German police announced on Wednesday (11) that they had arrested a Briton who worked at his country’s embassy in Berlin on suspicion of selling documents to Russian intelligence services.
The man, identified only as David S., is 57 years old and was arrested in Potsdam, greater Berlin on Tuesday (10).
“At least once, he passed documents he had obtained due to his professional activities to a representative of the Russian intelligence services,” said the German prosecution. “He received money, in an as yet unknown amount, in exchange for the information.” According to the agency, there are “strong suspicions” that the suspect has been working for the Russians since November 2020.
German prosecutors said the Briton’s apartment and workplace were searched and he would be brought before a judge later on Wednesday.
According to the German portal Focus, the man handed Russians documents containing information about the UK’s counterterrorism actions.
The Russian Federal Security Service (FSB) and the Foreign Intelligence Service did not respond to Reuters requests for an interview. The Russian Embassy in Germany declined to comment on the case to Russian Interfax news agency.
The German Foreign Ministry said on Wednesday that “spying by an allied country on German soil is unacceptable” and that it will follow the investigations closely.
Relations between the UK and Russia are at their worst since former double agent Sergei Skripal was poisoned with Novichok in Salisbury, England in 2018.
The Kremlin has always denied any role in the affair, but the episode sparked a wave of expulsions of diplomats from London and allied countries, to which Moscow is responding, unprecedented since the end of the Cold War.
Previously, Alexander Litvinenko, an opponent of the Russian government in exile in the United Kingdom, was killed in November 2006 by poisoning with polonium-210, an extremely toxic radioactive substance. While dying, he accused President Vladimir Putin of being responsible for the poisoning.

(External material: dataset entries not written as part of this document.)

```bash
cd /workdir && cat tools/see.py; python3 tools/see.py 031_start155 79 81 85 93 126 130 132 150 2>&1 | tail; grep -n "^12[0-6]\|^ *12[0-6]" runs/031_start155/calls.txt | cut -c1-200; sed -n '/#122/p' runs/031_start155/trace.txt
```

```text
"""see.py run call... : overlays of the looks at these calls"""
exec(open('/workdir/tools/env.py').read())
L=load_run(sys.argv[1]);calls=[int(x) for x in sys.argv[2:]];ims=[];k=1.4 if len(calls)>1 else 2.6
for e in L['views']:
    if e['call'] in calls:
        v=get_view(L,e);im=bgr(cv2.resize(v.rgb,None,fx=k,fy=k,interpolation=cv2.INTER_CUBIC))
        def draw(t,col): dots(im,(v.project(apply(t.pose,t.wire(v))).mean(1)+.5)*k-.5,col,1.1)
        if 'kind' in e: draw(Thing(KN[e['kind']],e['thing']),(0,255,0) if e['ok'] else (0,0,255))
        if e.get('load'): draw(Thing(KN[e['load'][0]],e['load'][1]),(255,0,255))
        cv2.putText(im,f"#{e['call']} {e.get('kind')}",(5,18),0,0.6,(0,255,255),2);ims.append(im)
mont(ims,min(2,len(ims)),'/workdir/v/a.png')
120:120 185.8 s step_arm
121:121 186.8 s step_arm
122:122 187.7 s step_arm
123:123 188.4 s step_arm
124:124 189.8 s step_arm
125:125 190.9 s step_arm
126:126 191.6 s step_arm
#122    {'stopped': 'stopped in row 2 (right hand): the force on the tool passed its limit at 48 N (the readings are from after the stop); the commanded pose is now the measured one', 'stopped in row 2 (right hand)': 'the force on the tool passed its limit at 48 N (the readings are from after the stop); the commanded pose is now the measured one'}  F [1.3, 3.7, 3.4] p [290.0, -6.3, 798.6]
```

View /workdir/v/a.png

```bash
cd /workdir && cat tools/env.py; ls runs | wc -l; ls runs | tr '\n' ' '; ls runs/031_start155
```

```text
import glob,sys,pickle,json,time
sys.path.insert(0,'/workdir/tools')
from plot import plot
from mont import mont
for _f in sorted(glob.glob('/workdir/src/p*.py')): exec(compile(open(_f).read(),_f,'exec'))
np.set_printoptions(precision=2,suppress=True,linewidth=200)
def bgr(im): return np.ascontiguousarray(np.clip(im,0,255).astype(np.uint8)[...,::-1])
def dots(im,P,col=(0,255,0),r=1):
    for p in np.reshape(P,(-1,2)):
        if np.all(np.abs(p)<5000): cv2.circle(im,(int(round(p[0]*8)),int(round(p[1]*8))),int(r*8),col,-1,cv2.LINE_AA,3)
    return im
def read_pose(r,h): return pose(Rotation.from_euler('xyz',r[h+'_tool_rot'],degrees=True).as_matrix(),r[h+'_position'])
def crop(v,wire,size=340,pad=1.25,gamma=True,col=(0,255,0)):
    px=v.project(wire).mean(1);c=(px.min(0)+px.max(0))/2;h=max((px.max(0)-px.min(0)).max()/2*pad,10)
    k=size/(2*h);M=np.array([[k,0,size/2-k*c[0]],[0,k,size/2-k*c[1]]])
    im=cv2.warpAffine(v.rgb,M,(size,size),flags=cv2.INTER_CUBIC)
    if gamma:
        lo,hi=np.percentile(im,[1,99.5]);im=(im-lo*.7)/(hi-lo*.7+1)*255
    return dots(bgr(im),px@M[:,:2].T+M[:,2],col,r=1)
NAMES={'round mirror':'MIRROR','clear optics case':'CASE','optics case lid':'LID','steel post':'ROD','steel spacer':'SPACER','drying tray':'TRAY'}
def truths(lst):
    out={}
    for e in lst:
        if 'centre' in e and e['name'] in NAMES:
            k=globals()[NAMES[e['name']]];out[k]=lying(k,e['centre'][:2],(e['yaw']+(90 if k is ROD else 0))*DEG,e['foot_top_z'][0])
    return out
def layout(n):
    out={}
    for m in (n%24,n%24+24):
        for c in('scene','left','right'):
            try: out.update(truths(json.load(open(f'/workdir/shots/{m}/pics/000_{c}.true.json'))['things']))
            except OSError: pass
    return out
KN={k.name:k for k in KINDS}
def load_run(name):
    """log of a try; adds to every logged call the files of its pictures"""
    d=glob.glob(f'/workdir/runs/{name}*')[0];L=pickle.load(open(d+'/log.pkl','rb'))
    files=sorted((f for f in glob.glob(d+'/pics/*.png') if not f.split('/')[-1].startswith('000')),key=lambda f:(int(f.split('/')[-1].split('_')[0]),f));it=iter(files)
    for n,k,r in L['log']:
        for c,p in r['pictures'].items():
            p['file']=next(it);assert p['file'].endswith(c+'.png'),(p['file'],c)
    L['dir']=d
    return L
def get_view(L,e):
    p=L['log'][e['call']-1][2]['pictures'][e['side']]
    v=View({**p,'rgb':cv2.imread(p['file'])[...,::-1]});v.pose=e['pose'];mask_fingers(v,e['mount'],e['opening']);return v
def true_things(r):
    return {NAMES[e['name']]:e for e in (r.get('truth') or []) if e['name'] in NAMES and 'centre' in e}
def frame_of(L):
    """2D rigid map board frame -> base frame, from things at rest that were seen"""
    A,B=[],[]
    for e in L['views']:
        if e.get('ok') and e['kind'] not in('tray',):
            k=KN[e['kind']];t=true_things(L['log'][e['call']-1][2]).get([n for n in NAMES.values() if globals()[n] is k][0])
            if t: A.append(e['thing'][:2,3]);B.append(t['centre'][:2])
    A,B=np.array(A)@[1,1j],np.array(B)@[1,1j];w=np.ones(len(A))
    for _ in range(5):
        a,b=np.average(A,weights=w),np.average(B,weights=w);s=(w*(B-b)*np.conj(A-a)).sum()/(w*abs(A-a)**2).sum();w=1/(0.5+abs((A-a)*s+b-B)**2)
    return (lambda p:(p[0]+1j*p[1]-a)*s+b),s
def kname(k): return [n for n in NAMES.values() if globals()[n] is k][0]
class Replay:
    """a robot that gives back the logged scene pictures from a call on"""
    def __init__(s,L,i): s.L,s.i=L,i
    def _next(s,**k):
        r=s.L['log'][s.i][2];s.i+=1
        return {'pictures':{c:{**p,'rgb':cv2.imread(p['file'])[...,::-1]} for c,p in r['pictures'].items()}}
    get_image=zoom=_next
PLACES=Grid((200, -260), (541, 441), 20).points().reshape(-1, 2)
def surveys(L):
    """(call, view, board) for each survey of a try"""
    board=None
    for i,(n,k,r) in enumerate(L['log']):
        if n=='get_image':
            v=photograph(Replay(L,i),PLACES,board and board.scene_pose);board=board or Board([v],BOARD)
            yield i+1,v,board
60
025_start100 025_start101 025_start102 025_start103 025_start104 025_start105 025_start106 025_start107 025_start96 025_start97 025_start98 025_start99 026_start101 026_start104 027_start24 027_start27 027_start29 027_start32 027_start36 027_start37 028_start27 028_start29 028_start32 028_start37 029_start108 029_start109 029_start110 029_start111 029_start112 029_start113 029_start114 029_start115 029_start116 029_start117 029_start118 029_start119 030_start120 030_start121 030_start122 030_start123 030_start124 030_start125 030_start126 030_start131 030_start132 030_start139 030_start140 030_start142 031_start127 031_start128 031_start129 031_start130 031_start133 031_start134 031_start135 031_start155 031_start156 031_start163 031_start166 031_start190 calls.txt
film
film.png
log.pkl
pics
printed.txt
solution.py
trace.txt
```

In Germany there are a number of cases of espionage attributed to the Kremlin. At the end of June, German justice announced the arrest of a Russian scientist suspected of having transmitted information from a German university in Moscow. In addition, the German government has repeatedly accused the Russians of engaging in digital espionage.
But the issue that most raised tensions between the two countries was the attempted assassination of Russian opponent Alexei Navalni in August last year in Siberia. Navalni was taken into a coma in Berlin, where he received treatment, and was diagnosed with poisoning by German doctors, which also fell at Moscow’s expense.